The black and white horizontal and vertical lines represent current town planning. Colorful round shapes in between, symbolizing the desired diversity. The fabric labyrinth is intended to answer the question: Who are we?
There was little to do in the Dutch pavilion at the Venice Architecture Biennale. The grounds for the biennale were already quiet – the crown sometimes offers an advantage, the Dutch exhibition is quieter than the other pavilions. Not surprisingly, because the Biennale offers more than you can comprehend in one day, with moderate work you can quickly get on.
Something is at stake in Danish design. The Danes flood their pavilion. For months all the rainwater was collected to be filtered, purified, and boiled into tea for all visitors meandering and dripping – teas made from lavender and verbena that grow in high shelves in the same pavilion. As water runs through the streets in the Netherlands and Germany, a radical answer is sought here to the question of how we will live in our cities in the future: with water. Such an effect would have suited the Designland Netherlands well: bold, innovative and, of course, all that water.
But the Netherlands took no risk. He chose the lousy security of a politically correct answer. The complicated texts accompanying the installation amounted to: Architecture is a product of white men. Also have towns built by women of color. This emphasis on identity politics leaves the real question unanswered: what qualities should the diverse city of the future have? The theme that the Netherlands generates, but does not develop, is also interesting: How does a city do justice to other forms of life than humans?
For example, thinking is crippled by color or gender politics (they like to overlap in discussions). The struggle for equality suffers from fundis in their own circle. Once NRCColumnist Clarice Gargard has been harassed for years by white men who poured racist and sexist excrement on her because she had to defend herself against attacks from her own anti-racist camp last week.

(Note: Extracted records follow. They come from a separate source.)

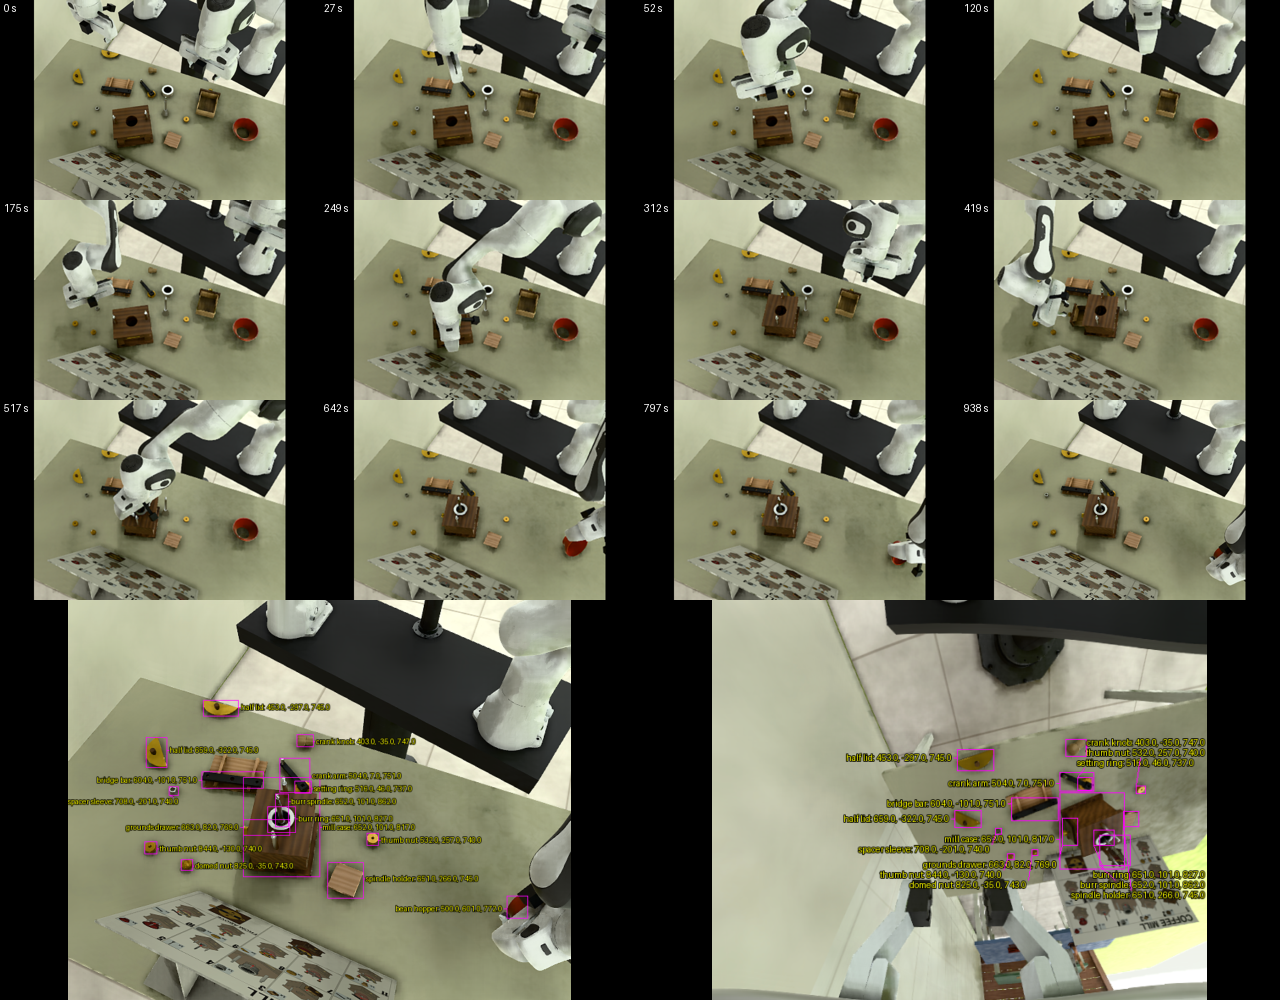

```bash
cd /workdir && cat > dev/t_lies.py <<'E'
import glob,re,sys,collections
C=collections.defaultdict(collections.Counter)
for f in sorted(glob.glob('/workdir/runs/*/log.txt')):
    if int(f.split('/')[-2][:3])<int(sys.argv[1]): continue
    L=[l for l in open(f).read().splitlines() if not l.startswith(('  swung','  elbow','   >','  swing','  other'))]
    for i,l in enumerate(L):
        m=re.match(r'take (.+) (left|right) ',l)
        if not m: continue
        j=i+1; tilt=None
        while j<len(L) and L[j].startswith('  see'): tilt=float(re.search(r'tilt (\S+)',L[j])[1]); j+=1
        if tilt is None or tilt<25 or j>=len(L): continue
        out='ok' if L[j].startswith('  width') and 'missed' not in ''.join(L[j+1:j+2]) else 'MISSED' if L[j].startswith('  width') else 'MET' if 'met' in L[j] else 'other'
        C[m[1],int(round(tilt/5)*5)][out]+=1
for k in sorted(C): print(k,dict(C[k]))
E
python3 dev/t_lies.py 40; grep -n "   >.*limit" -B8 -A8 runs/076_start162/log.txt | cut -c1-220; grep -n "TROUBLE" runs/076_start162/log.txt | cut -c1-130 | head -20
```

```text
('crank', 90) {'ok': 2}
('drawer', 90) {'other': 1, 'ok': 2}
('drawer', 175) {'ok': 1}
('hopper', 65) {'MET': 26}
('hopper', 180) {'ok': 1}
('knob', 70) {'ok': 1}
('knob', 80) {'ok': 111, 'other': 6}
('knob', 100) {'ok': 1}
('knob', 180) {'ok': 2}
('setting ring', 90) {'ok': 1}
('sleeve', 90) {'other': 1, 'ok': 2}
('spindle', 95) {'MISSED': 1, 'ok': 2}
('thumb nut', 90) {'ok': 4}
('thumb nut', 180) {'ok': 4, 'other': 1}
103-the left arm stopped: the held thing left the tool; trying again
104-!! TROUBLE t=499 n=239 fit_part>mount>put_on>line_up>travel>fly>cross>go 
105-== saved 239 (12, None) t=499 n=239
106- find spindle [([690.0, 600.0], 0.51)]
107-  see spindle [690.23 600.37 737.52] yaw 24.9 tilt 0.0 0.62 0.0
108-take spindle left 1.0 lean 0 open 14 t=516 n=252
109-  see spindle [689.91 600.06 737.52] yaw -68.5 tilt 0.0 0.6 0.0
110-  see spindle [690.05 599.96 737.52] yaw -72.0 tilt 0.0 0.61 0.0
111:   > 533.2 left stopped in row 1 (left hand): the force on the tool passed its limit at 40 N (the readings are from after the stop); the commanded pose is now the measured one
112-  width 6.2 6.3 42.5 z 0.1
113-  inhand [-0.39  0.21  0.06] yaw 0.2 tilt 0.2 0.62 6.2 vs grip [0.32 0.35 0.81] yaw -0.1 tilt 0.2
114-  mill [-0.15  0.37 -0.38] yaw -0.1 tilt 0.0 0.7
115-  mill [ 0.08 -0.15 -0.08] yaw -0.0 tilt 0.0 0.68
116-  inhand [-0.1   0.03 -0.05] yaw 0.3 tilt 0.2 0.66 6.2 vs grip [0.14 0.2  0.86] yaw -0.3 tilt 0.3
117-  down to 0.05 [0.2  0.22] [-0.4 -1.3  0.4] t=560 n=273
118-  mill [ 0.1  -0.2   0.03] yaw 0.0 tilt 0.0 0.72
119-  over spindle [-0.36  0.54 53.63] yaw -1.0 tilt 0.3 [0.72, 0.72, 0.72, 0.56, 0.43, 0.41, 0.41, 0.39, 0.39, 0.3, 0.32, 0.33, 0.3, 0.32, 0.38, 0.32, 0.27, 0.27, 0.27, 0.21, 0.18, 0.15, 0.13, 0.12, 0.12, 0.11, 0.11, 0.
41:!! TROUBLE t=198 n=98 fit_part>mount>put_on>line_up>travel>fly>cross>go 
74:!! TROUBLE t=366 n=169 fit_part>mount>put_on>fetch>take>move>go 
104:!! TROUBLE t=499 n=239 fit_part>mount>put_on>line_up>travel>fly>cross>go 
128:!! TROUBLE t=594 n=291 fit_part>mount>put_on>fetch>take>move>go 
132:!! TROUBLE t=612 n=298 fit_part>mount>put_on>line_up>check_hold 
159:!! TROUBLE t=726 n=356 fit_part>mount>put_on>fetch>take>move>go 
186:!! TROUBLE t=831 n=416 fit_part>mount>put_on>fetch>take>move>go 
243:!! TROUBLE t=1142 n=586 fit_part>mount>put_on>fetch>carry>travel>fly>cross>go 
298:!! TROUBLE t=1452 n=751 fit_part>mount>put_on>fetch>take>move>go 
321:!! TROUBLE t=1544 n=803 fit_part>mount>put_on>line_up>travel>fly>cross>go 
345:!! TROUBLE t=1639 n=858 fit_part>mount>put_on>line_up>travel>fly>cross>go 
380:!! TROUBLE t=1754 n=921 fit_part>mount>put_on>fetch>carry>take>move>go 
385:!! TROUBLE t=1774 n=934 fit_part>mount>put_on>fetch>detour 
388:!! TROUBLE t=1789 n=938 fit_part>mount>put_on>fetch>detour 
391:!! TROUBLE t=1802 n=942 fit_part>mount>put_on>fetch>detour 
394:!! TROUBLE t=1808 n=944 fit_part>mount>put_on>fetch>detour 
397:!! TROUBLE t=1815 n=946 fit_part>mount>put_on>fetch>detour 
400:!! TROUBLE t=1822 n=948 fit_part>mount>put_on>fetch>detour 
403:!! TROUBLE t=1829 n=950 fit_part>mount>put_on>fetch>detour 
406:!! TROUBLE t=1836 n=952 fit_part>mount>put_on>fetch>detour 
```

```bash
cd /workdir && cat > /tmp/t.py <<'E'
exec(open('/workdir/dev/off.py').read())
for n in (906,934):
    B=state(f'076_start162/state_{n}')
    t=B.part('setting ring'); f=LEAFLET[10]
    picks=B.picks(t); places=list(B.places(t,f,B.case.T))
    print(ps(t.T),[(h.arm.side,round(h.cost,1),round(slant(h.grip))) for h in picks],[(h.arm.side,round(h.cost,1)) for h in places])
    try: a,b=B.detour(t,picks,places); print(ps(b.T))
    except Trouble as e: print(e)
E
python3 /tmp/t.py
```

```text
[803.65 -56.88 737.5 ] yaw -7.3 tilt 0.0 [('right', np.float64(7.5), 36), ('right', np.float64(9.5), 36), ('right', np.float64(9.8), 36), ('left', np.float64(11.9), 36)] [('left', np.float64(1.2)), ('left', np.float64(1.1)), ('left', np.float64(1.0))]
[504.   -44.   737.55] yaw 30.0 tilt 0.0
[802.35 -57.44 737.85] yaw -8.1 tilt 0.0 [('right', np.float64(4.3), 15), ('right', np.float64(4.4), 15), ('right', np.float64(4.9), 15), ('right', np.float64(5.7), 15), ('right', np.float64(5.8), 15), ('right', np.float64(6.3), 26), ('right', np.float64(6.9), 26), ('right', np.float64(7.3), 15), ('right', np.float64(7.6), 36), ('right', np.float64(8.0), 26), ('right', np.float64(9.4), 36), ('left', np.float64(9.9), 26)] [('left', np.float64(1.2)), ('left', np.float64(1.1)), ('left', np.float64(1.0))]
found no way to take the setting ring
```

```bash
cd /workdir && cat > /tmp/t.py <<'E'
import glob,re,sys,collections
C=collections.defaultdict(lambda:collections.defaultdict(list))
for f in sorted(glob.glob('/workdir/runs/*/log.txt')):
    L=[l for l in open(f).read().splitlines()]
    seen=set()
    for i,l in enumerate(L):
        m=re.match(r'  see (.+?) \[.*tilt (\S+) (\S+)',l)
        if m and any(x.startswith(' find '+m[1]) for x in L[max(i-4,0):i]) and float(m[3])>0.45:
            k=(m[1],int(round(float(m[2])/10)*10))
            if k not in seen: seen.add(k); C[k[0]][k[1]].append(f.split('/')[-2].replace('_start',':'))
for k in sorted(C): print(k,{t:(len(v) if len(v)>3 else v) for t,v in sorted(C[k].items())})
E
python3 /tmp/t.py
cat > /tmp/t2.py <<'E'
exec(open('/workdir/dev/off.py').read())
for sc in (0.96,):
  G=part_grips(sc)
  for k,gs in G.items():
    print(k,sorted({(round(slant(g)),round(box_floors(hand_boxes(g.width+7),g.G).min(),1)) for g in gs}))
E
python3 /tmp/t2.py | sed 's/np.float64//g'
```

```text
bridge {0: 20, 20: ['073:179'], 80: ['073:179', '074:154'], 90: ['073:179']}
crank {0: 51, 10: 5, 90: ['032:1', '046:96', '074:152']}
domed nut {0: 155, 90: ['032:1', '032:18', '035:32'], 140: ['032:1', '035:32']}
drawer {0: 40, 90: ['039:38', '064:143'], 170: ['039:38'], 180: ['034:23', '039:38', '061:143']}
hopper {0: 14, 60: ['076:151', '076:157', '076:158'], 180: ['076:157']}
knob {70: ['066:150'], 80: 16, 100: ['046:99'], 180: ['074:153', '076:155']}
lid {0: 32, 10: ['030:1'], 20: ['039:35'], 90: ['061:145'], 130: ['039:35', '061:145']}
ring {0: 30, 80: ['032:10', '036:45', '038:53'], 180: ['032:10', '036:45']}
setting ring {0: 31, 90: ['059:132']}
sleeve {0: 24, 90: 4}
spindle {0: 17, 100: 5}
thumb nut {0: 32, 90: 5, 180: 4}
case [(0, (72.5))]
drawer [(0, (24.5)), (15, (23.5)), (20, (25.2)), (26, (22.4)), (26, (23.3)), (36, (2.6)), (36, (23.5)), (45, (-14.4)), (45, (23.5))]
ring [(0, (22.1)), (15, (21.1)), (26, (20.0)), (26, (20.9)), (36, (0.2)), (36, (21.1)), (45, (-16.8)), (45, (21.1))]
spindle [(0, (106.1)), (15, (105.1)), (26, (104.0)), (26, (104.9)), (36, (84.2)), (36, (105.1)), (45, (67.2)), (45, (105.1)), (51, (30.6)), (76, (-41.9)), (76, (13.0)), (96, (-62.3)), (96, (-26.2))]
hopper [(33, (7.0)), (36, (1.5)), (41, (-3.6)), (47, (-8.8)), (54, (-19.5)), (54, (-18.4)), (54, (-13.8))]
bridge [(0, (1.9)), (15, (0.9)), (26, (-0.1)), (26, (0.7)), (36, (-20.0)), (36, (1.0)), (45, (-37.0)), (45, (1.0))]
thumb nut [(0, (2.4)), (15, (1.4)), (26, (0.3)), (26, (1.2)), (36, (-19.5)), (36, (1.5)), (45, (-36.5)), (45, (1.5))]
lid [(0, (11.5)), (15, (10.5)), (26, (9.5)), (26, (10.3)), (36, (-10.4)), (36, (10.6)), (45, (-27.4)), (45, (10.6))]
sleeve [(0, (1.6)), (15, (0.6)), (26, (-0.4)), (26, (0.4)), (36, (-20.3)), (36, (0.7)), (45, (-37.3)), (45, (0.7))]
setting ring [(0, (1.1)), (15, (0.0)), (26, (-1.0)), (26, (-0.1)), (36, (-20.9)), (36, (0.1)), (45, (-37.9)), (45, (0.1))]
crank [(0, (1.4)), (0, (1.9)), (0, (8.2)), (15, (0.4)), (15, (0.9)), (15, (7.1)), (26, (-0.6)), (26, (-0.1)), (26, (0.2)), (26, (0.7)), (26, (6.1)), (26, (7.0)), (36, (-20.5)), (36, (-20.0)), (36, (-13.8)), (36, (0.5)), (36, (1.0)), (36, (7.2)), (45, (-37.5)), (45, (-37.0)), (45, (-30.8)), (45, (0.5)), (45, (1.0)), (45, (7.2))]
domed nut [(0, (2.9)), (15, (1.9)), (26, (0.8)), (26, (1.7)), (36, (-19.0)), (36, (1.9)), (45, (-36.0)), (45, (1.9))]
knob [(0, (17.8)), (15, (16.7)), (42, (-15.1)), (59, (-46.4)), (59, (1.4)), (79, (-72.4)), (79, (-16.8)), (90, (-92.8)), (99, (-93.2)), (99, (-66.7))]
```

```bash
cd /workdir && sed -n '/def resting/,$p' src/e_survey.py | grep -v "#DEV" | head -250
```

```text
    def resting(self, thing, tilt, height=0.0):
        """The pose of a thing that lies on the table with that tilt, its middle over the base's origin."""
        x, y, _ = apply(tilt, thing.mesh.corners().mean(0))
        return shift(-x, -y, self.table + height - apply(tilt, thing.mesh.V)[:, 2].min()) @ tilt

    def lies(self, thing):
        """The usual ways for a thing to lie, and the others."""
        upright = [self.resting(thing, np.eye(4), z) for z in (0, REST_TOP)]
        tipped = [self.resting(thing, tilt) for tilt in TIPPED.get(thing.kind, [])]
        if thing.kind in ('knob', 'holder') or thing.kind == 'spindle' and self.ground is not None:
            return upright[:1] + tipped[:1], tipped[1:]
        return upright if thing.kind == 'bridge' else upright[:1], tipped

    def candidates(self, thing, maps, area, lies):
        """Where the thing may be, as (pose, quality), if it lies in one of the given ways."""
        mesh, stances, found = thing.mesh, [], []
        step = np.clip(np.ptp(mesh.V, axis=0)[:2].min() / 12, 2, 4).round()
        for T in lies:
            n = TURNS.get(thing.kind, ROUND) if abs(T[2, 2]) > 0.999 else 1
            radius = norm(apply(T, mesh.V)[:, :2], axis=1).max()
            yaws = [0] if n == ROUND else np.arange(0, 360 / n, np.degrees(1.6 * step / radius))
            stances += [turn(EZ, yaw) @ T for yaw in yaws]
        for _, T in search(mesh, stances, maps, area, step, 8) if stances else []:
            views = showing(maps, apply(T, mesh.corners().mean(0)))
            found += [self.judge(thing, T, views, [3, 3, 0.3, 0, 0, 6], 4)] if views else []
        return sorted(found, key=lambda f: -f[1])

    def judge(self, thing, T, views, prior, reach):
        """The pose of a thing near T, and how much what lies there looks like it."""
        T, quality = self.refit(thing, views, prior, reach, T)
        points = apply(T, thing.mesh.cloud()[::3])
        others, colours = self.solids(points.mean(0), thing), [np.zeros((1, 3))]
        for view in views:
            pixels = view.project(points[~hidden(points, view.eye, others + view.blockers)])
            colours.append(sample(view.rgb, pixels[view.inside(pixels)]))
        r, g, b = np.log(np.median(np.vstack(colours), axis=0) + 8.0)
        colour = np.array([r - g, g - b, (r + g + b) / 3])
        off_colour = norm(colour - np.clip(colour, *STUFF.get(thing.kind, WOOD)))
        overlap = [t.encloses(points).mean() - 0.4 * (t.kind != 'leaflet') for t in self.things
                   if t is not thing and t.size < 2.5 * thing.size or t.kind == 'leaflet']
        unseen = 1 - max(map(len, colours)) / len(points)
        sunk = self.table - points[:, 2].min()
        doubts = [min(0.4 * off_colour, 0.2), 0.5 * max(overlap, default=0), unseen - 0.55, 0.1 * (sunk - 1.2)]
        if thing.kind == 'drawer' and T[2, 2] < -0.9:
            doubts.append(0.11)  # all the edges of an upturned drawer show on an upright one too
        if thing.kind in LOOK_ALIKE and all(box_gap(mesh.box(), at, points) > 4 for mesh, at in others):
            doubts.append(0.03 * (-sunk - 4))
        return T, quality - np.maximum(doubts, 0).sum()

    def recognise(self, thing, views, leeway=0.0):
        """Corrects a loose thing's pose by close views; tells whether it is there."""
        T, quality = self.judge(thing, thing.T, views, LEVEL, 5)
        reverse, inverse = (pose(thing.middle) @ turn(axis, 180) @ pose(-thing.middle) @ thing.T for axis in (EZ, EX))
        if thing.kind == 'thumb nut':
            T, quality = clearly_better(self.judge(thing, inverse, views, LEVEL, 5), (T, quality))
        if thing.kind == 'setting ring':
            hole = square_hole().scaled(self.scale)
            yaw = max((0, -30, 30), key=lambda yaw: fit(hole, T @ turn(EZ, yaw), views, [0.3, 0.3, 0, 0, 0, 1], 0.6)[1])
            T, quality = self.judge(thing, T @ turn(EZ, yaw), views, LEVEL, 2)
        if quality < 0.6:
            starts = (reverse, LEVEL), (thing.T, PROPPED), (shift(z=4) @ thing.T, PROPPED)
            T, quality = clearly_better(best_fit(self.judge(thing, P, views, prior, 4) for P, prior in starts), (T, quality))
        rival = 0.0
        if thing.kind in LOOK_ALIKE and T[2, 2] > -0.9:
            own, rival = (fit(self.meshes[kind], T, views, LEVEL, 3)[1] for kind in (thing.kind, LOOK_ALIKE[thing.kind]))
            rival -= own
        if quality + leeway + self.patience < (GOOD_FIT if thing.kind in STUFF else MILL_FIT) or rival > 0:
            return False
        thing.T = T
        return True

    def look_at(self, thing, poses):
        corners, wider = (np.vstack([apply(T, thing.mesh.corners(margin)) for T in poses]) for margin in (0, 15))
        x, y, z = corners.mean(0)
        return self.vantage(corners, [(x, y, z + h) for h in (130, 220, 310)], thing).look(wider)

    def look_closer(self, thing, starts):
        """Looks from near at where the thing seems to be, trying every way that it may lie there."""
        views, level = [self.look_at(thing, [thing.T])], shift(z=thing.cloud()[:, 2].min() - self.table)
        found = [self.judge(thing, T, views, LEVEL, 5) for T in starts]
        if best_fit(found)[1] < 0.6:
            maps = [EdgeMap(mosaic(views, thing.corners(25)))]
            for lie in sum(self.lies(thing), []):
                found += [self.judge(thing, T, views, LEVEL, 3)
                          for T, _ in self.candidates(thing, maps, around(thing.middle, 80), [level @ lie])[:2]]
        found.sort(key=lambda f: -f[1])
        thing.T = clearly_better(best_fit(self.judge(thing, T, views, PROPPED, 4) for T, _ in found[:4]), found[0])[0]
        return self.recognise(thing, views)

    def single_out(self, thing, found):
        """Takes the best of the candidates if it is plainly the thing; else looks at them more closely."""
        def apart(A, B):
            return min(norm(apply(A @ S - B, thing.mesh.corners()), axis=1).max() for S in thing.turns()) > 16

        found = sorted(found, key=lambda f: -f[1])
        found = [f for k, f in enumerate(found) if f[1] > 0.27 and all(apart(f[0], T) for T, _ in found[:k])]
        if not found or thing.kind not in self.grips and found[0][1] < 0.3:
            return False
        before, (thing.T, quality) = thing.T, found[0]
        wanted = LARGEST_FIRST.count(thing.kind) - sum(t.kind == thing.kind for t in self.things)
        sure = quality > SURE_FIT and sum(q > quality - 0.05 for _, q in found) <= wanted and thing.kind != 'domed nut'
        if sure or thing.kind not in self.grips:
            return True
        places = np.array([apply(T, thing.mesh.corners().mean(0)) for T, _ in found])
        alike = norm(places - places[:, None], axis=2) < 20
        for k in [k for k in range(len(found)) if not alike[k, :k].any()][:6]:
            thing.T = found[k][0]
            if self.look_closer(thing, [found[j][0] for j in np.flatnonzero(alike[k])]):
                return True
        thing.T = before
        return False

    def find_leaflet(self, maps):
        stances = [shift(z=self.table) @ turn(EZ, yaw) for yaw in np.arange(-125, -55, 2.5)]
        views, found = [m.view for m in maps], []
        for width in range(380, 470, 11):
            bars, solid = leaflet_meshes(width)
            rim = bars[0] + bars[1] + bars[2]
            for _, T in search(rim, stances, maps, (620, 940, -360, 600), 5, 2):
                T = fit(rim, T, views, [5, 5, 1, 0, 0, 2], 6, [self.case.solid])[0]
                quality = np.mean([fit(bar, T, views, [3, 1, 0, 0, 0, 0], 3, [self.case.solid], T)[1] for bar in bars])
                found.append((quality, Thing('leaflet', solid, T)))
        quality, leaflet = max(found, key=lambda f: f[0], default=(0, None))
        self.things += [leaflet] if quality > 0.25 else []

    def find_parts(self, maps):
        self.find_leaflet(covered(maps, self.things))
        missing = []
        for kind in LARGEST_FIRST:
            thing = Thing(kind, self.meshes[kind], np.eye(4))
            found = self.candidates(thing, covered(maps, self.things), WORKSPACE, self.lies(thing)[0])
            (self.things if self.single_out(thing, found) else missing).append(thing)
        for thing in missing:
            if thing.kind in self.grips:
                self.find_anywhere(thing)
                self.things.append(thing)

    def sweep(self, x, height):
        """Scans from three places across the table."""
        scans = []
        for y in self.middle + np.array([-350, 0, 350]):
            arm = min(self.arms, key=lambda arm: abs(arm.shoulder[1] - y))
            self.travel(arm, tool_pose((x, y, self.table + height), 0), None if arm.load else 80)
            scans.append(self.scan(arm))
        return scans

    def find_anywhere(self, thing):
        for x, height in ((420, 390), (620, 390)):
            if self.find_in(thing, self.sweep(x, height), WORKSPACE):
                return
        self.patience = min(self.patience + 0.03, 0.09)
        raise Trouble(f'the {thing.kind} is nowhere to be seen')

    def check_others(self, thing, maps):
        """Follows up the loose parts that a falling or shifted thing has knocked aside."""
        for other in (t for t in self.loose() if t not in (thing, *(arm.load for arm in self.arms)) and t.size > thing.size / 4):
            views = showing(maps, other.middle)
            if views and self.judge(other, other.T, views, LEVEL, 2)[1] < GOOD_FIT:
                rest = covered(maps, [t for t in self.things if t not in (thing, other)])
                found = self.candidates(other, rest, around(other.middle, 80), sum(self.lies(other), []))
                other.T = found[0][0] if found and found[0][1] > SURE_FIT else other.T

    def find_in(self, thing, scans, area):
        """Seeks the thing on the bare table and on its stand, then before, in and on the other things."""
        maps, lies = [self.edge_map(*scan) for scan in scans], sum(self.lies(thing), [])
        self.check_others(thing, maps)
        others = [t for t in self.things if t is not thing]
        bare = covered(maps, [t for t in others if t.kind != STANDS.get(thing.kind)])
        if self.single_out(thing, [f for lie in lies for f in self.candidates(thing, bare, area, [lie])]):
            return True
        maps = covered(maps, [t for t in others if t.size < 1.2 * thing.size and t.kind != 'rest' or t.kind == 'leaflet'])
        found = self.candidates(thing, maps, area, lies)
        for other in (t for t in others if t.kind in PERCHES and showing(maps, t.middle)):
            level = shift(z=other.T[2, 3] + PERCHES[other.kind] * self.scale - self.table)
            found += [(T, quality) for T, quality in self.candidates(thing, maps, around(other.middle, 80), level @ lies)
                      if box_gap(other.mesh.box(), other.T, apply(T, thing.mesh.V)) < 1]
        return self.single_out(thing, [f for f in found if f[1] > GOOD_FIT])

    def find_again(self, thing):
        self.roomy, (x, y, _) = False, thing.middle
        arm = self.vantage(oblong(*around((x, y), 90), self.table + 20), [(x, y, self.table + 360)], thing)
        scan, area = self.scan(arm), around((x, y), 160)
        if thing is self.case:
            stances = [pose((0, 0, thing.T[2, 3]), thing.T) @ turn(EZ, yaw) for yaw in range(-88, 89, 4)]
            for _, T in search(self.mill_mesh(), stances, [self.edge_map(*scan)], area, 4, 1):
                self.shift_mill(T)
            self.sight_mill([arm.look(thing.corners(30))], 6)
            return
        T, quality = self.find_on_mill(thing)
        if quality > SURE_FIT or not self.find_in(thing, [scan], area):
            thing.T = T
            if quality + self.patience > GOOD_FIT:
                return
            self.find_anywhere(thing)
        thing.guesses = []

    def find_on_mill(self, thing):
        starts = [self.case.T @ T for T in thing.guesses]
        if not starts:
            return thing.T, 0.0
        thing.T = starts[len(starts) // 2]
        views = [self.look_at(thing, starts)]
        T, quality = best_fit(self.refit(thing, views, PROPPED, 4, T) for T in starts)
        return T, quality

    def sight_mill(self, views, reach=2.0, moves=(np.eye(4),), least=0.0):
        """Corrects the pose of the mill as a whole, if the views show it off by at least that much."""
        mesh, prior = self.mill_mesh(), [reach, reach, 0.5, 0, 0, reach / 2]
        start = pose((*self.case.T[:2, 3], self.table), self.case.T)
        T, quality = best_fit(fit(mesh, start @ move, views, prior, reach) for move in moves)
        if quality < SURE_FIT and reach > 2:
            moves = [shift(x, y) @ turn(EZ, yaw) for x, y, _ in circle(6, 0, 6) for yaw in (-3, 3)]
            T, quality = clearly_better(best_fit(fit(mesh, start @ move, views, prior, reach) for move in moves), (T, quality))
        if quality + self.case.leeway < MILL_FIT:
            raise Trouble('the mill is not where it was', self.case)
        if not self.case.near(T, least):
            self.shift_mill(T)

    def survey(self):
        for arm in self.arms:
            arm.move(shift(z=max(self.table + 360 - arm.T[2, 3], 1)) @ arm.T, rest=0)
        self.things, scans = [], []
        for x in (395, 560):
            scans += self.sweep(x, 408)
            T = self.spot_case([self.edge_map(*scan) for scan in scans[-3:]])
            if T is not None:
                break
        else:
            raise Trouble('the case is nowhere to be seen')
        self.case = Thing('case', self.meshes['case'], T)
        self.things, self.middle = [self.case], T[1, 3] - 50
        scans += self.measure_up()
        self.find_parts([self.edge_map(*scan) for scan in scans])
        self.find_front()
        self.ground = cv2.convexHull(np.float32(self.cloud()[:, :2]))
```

Gargard turned out (still) to follow JK Rowling on Twitter. The Harry Potter writer has been canceled on social media for “transphobic” comments. She had wondered what other word was used for “menstruating”. By sticking to the word “woman”, she would discriminate against transgender people. Now Gargard had failed to stop following Rowling and she too was done.
The same witch hunt affects American Harvard lecturer Carole Hoven. The evolutionary biologist refuses to speak of “pregnant people” instead of “women”. “This ideology has crept into science and into my lecture hall for the past five years,” Hoven said. Consider the trend in obstetrics to replace “breast milk” and “mother” with “human milk” and “birthing parent”. In the VPRO series monthly commitment about menstruation, they speak of a “person with a cycle”. When program director Marlijn Aarts spoke about it on the radio, it escaped her: “you are in a group with women”. She put a hand to her mouth and corrected herself, ‘Uh sorry, I mean women again.’
But science is based on fact, said Harvard researcher Hoven, “and the point is, there is a biological difference: men produce sperm, women produce eggs.” Fellow researcher Laura Lewis responded: “I am shocked and frustrated by transphobia and the hurtful comments from a member of my department.”
There is an important battle to be fought, but the emancipation of color and all that is not straight becomes a revolution that eats its own children. Awakened, sexist radical activists form an aggressive linguistic police force that enforces purity. It doesn’t matter that the American poet Amanda Gorman chose Marieke Lucas Rijneveld to translate The hill that we climb. Rijneveld is not black, therefore unsuitable. Bij1, the political party founded for this emancipation, is being demolished by its own Jacobins.
When awakened tyranny takes hold of other political parties, the left will shrink yet another negligible quantity. Because this craze for cancellation is pushing moderate progressives to the right. And all other leftist ideals have disappeared.
The Art Biennale will be in Venice in a year. Again, the central question is: how are we going to live together? The Netherlands can take revenge. Create a bold pavilion that is truly thought-provoking.
Marcia Luyten is a journalist and writer.